Apollo and its competitors are close to perfecting the manufacturing process, but it's unlikely that man-made diamond will replace silicon entirely. Diamond manufacturing remains expensive, even after several spikes in silicon-wafer prices over the past year. But semiconductor researchers remain optimistic about diamond's future role; at the very least, a combination of silicon and diamond could produce more powerful devices that run at cooler temperatures. Says Mike Mayberry, director of components research at Intel: "We're still interested enough to keep an eye on it."
Also tracking the progress of diamondmaking are biologists, who covet the gem's inertness--it doesn't react with other substances--and its ability to retain its structural integrity despite being bathed in natural acids and other organic compounds.
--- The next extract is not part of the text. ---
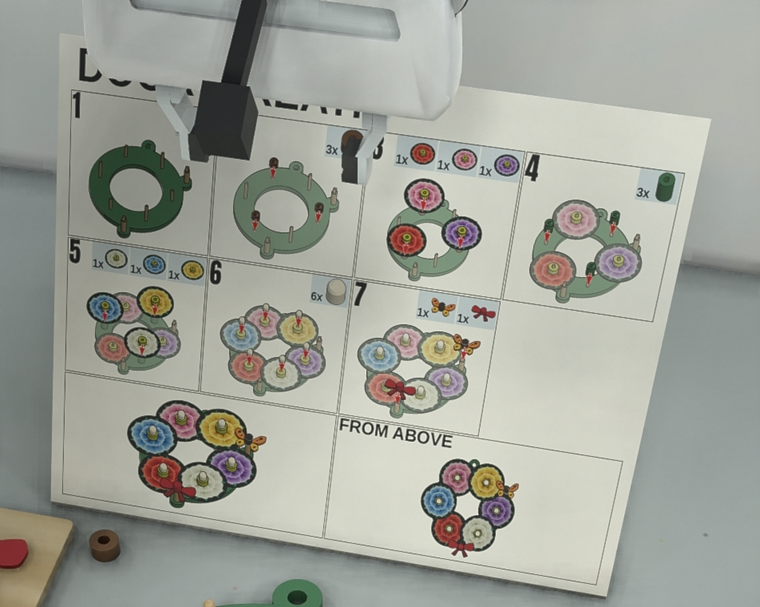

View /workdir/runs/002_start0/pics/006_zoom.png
One possible application: diamond-based electrodes, implanted under the skin, that could be designed to react chemically in the presence of certain proteins. Already, researchers at Case Western Reserve University have developed such a prototype for detecting levels of a protein critical to nerve-cell activity.
Since it may be another decade before such medical applications of diamond become a reality, for now Apollo is using the same CVD process to produce gem-quality stones for the retail market. Just last year the company started selling rough-cut gems to a Boston jewelry retailer. It may prove to be a smart strategy until the industrial market matures; thanks to booming economies in China and India, retail sales of diamond jewelry have been surging for a decade. Analysts expect up to 20% annual growth in the diamond market in China alone. With current mine capacities, that translates to a potential $10 billion worth of unmet demand by 2015--a gap that man-made diamonds could soon help fill. In support of the nascent field, last month the Gemological Institute of America, the leading grader of diamonds, agreed to rate synthetic diamonds on the same four Cs--carat, cut, color and clarity--used to evaluate natural diamonds. So even after the last stone is mined, perhaps one day diamonds really will be forever.